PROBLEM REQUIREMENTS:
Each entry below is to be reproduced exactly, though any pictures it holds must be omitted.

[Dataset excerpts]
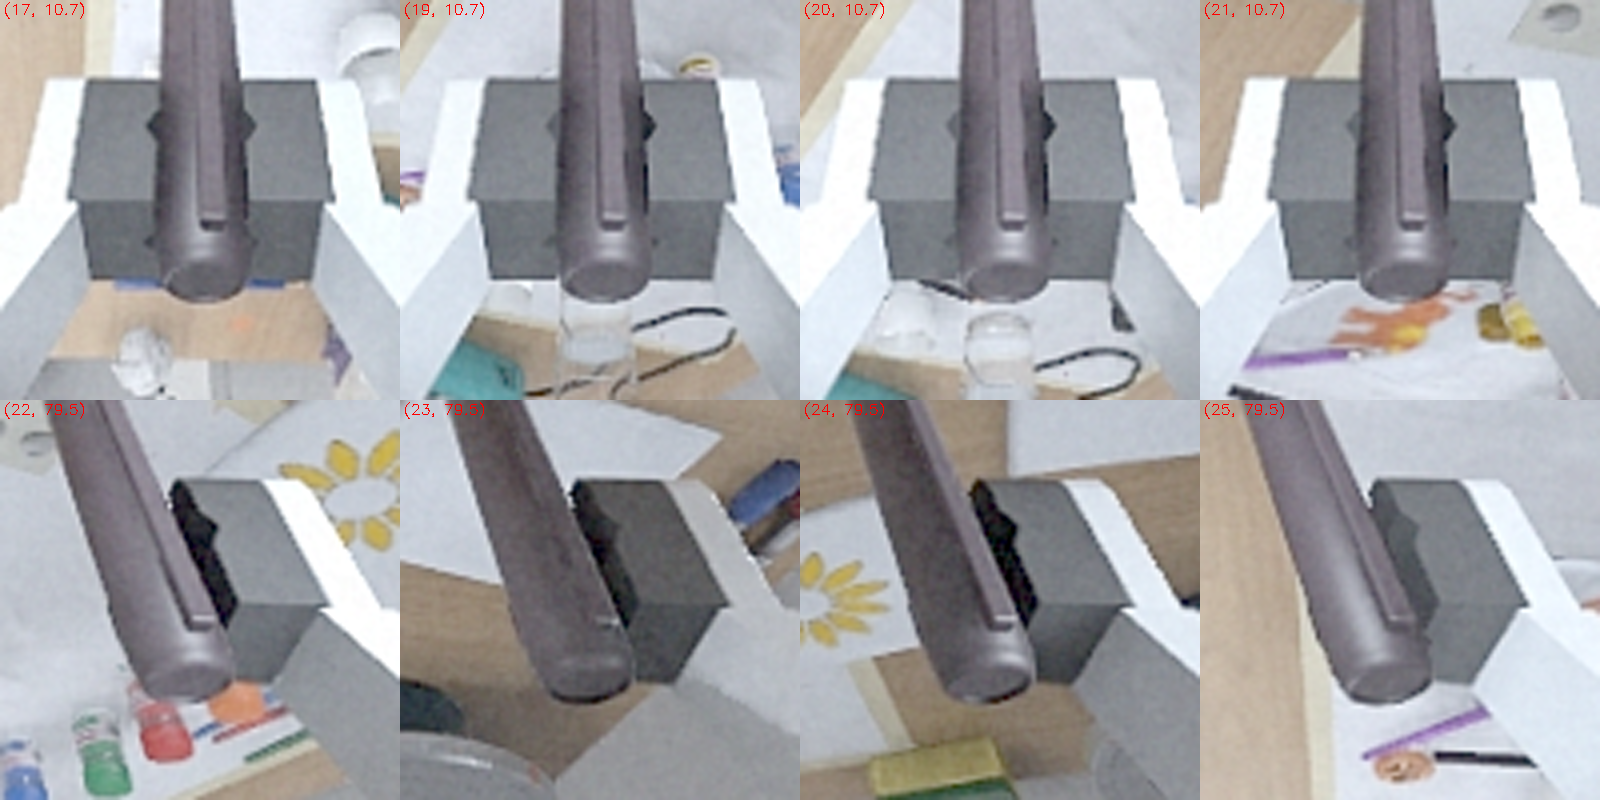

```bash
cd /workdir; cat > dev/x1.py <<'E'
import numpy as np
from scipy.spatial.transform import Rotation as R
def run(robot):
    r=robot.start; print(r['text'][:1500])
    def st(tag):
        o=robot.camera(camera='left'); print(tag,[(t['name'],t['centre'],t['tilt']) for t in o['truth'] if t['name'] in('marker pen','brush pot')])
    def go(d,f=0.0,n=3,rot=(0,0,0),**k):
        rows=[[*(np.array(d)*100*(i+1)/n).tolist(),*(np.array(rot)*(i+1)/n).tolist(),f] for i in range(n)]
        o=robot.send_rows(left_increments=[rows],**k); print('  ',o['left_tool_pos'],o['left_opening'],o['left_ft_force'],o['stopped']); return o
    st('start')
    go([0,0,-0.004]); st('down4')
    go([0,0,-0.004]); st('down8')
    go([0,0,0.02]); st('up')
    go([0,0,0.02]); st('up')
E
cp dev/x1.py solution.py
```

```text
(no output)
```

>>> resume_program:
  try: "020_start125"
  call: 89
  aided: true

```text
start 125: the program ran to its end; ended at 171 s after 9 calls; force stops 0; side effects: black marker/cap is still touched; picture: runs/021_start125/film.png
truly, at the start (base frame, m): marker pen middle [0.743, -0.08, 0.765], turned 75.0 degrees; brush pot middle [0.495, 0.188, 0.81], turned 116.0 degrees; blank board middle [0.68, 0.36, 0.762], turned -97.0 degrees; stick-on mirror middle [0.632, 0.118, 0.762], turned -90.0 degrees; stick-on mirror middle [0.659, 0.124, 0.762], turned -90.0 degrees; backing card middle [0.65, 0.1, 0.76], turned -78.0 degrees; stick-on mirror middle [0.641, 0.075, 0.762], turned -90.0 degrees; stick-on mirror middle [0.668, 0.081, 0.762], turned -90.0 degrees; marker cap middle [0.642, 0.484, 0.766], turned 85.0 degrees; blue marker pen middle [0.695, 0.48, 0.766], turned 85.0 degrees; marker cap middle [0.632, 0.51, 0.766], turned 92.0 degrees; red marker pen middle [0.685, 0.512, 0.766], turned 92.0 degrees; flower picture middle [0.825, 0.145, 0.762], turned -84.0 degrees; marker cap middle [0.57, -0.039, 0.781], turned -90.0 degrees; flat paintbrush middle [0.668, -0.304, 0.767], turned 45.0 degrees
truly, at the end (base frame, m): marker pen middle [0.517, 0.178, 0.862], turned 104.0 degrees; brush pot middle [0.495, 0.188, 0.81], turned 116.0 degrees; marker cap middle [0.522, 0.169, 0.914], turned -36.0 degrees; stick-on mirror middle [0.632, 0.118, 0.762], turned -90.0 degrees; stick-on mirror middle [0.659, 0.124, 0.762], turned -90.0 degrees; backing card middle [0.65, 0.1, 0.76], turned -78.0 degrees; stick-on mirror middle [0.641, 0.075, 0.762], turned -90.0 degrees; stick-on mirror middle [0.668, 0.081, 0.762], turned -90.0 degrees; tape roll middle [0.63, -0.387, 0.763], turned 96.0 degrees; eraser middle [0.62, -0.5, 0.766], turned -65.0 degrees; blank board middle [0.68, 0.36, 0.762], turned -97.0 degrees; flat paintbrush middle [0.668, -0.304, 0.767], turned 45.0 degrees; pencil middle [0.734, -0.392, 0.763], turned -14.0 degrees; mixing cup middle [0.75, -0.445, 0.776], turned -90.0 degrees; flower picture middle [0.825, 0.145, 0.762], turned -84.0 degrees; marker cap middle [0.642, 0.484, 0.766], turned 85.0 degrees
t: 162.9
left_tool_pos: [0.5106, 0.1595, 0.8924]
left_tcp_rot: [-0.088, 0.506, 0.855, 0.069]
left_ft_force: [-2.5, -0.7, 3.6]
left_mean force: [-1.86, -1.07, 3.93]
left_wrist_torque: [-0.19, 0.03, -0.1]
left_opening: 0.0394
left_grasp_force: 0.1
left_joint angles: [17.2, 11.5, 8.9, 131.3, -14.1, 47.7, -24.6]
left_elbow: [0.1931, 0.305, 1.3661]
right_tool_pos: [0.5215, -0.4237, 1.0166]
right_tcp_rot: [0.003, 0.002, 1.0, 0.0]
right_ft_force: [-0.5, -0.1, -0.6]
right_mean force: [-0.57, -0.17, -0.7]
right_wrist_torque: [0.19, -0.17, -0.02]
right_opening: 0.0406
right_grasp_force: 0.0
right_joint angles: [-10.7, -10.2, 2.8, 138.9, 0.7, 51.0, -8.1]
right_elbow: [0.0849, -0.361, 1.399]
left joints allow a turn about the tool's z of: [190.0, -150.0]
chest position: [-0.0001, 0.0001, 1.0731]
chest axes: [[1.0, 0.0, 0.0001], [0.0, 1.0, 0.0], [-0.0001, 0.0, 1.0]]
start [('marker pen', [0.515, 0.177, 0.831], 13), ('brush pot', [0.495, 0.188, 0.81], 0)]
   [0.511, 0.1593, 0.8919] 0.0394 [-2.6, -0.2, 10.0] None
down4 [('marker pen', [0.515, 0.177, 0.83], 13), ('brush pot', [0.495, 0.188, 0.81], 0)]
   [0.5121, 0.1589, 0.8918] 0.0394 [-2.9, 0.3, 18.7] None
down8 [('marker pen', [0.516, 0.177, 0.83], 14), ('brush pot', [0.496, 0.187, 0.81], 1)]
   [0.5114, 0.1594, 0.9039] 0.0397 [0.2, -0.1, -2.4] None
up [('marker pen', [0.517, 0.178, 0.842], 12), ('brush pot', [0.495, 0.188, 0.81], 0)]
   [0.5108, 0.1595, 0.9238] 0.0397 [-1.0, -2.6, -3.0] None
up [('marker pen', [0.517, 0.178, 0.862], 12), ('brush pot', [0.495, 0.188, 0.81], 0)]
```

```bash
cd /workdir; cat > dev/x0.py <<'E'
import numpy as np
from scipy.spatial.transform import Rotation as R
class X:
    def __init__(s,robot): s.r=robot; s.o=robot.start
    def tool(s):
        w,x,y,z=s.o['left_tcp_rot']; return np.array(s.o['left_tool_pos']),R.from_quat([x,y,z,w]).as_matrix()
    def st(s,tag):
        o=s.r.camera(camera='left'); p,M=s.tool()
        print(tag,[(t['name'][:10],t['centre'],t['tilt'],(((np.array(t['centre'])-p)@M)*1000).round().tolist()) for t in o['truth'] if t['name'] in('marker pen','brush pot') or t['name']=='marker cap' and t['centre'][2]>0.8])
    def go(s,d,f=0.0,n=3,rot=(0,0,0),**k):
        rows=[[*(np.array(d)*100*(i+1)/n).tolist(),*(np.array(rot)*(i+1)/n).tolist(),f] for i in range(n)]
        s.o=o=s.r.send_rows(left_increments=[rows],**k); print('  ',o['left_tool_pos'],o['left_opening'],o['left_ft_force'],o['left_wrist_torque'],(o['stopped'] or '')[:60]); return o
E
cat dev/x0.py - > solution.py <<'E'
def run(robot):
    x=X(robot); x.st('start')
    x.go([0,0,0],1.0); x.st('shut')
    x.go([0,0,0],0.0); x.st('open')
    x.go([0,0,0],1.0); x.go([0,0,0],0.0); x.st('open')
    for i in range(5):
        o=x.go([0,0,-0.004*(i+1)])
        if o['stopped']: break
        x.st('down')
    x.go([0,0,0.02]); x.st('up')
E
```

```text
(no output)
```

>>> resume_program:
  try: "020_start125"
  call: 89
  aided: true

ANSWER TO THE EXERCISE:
```bash
cd /workdir; cat > dev/x1.py <<'E'
import numpy as np
from scipy.spatial.transform import Rotation as R
def run(robot):
    r=robot.start; print(r['text'][:1500])
    def st(tag):
        o=robot.camera(camera='left'); print(tag,[(t['name'],t['centre'],t['tilt']) for t in o['truth'] if t['name'] in('marker pen','brush pot')])
    def go(d,f=0.0,n=3,rot=(0,0,0),**k):
        rows=[[*(np.array(d)*100*(i+1)/n).tolist(),*(np.array(rot)*(i+1)/n).tolist(),f] for i in range(n)]
        o=robot.send_rows(left_increments=[rows],**k); print('  ',o['left_tool_pos'],o['left_opening'],o['left_ft_force'],o['stopped']); return o
    st('start')
    go([0,0,-0.004]); st('down4')
    go([0,0,-0.004]); st('down8')
    go([0,0,0.02]); st('up')
    go([0,0,0.02]); st('up')
E
cp dev/x1.py solution.py
```

```text
(no output)
```

>>> resume_program:
  try: "020_start125"
  call: 89
  aided: true

```text
start 125: the program ran to its end; ended at 171 s after 9 calls; force stops 0; side effects: black marker/cap is still touched; picture: runs/021_start125/film.png
truly, at the start (base frame, m): marker pen middle [0.743, -0.08, 0.765], turned 75.0 degrees; brush pot middle [0.495, 0.188, 0.81], turned 116.0 degrees; blank board middle [0.68, 0.36, 0.762], turned -97.0 degrees; stick-on mirror middle [0.632, 0.118, 0.762], turned -90.0 degrees; stick-on mirror middle [0.659, 0.124, 0.762], turned -90.0 degrees; backing card middle [0.65, 0.1, 0.76], turned -78.0 degrees; stick-on mirror middle [0.641, 0.075, 0.762], turned -90.0 degrees; stick-on mirror middle [0.668, 0.081, 0.762], turned -90.0 degrees; marker cap middle [0.642, 0.484, 0.766], turned 85.0 degrees; blue marker pen middle [0.695, 0.48, 0.766], turned 85.0 degrees; marker cap middle [0.632, 0.51, 0.766], turned 92.0 degrees; red marker pen middle [0.685, 0.512, 0.766], turned 92.0 degrees; flower picture middle [0.825, 0.145, 0.762], turned -84.0 degrees; marker cap middle [0.57, -0.039, 0.781], turned -90.0 degrees; flat paintbrush middle [0.668, -0.304, 0.767], turned 45.0 degrees
truly, at the end (base frame, m): marker pen middle [0.517, 0.178, 0.862], turned 104.0 degrees; brush pot middle [0.495, 0.188, 0.81], turned 116.0 degrees; marker cap middle [0.522, 0.169, 0.914], turned -36.0 degrees; stick-on mirror middle [0.632, 0.118, 0.762], turned -90.0 degrees; stick-on mirror middle [0.659, 0.124, 0.762], turned -90.0 degrees; backing card middle [0.65, 0.1, 0.76], turned -78.0 degrees; stick-on mirror middle [0.641, 0.075, 0.762], turned -90.0 degrees; stick-on mirror middle [0.668, 0.081, 0.762], turned -90.0 degrees; tape roll middle [0.63, -0.387, 0.763], turned 96.0 degrees; eraser middle [0.62, -0.5, 0.766], turned -65.0 degrees; blank board middle [0.68, 0.36, 0.762], turned -97.0 degrees; flat paintbrush middle [0.668, -0.304, 0.767], turned 45.0 degrees; pencil middle [0.734, -0.392, 0.763], turned -14.0 degrees; mixing cup middle [0.75, -0.445, 0.776], turned -90.0 degrees; flower picture middle [0.825, 0.145, 0.762], turned -84.0 degrees; marker cap middle [0.642, 0.484, 0.766], turned 85.0 degrees
t: 162.9
left_tool_pos: [0.5106, 0.1595, 0.8924]
left_tcp_rot: [-0.088, 0.506, 0.855, 0.069]
left_ft_force: [-2.5, -0.7, 3.6]
left_mean force: [-1.86, -1.07, 3.93]
left_wrist_torque: [-0.19, 0.03, -0.1]
left_opening: 0.0394
left_grasp_force: 0.1
left_joint angles: [17.2, 11.5, 8.9, 131.3, -14.1, 47.7, -24.6]
left_elbow: [0.1931, 0.305, 1.3661]
right_tool_pos: [0.5215, -0.4237, 1.0166]
right_tcp_rot: [0.003, 0.002, 1.0, 0.0]
right_ft_force: [-0.5, -0.1, -0.6]
right_mean force: [-0.57, -0.17, -0.7]
right_wrist_torque: [0.19, -0.17, -0.02]
right_opening: 0.0406
right_grasp_force: 0.0
right_joint angles: [-10.7, -10.2, 2.8, 138.9, 0.7, 51.0, -8.1]
right_elbow: [0.0849, -0.361, 1.399]
left joints allow a turn about the tool's z of: [190.0, -150.0]
chest position: [-0.0001, 0.0001, 1.0731]
chest axes: [[1.0, 0.0, 0.0001], [0.0, 1.0, 0.0], [-0.0001, 0.0, 1.0]]
start [('marker pen', [0.515, 0.177, 0.831], 13), ('brush pot', [0.495, 0.188, 0.81], 0)]
   [0.511, 0.1593, 0.8919] 0.0394 [-2.6, -0.2, 10.0] None
down4 [('marker pen', [0.515, 0.177, 0.83], 13), ('brush pot', [0.495, 0.188, 0.81], 0)]
   [0.5121, 0.1589, 0.8918] 0.0394 [-2.9, 0.3, 18.7] None
down8 [('marker pen', [0.516, 0.177, 0.83], 14), ('brush pot', [0.496, 0.187, 0.81], 1)]
   [0.5114, 0.1594, 0.9039] 0.0397 [0.2, -0.1, -2.4] None
up [('marker pen', [0.517, 0.178, 0.842], 12), ('brush pot', [0.495, 0.188, 0.81], 0)]
   [0.5108, 0.1595, 0.9238] 0.0397 [-1.0, -2.6, -3.0] None
up [('marker pen', [0.517, 0.178, 0.862], 12), ('brush pot', [0.495, 0.188, 0.81], 0)]
```

```bash
cd /workdir; cat > dev/x0.py <<'E'
import numpy as np
from scipy.spatial.transform import Rotation as R
class X:
    def __init__(s,robot): s.r=robot; s.o=robot.start
    def tool(s):
        w,x,y,z=s.o['left_tcp_rot']; return np.array(s.o['left_tool_pos']),R.from_quat([x,y,z,w]).as_matrix()
    def st(s,tag):
        o=s.r.camera(camera='left'); p,M=s.tool()
        print(tag,[(t['name'][:10],t['centre'],t['tilt'],(((np.array(t['centre'])-p)@M)*1000).round().tolist()) for t in o['truth'] if t['name'] in('marker pen','brush pot') or t['name']=='marker cap' and t['centre'][2]>0.8])
    def go(s,d,f=0.0,n=3,rot=(0,0,0),**k):
        rows=[[*(np.array(d)*100*(i+1)/n).tolist(),*(np.array(rot)*(i+1)/n).tolist(),f] for i in range(n)]
        s.o=o=s.r.send_rows(left_increments=[rows],**k); print('  ',o['left_tool_pos'],o['left_opening'],o['left_ft_force'],o['left_wrist_torque'],(o['stopped'] or '')[:60]); return o
E
cat dev/x0.py - > solution.py <<'E'
def run(robot):
    x=X(robot); x.st('start')
    x.go([0,0,0],1.0); x.st('shut')
    x.go([0,0,0],0.0); x.st('open')
    x.go([0,0,0],1.0); x.go([0,0,0],0.0); x.st('open')
    for i in range(5):
        o=x.go([0,0,-0.004*(i+1)])
        if o['stopped']: break
        x.st('down')
    x.go([0,0,0.02]); x.st('up')
E
```

```text
(no output)
```

>>> resume_program:
  try: "020_start125"
  call: 89
  aided: true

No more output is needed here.